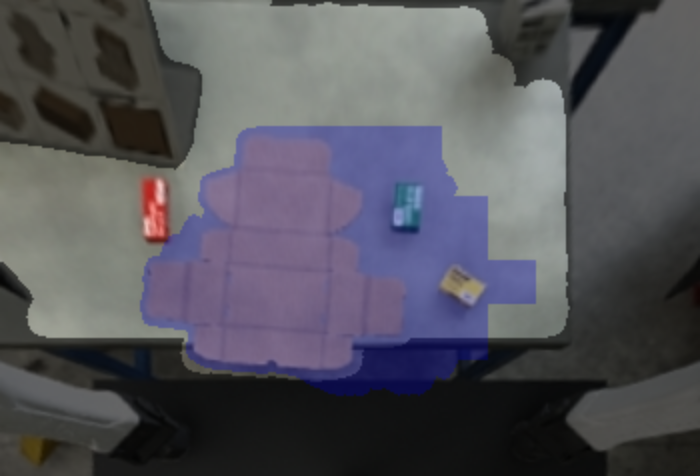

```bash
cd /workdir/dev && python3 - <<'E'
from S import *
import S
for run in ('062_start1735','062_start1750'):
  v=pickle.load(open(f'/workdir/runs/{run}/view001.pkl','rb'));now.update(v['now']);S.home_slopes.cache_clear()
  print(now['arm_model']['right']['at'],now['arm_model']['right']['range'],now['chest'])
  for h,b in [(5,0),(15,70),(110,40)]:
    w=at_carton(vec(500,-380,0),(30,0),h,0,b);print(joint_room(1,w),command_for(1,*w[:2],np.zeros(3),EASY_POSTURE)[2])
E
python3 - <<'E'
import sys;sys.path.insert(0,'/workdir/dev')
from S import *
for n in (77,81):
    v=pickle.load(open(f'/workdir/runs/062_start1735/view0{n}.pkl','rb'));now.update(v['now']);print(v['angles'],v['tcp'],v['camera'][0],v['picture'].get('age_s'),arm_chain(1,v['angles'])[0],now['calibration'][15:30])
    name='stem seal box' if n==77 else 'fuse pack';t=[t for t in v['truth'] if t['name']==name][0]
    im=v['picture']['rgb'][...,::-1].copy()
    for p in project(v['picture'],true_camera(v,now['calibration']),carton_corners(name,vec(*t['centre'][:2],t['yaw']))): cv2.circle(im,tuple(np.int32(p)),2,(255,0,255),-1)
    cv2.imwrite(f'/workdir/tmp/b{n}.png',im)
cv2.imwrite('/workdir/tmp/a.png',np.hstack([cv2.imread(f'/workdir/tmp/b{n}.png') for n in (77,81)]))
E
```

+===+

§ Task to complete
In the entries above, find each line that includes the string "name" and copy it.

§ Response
    name='stem seal box' if n==77 else 'fuse pack';t=[t for t in v['truth'] if t['name']==name][0]
    for p in project(v['picture'],true_camera(v,now['calibration']),carton_corners(name,vec(*t['centre'][:2],t['yaw']))): cv2.circle(im,tuple(np.int32(p)),2,(255,0,255),-1)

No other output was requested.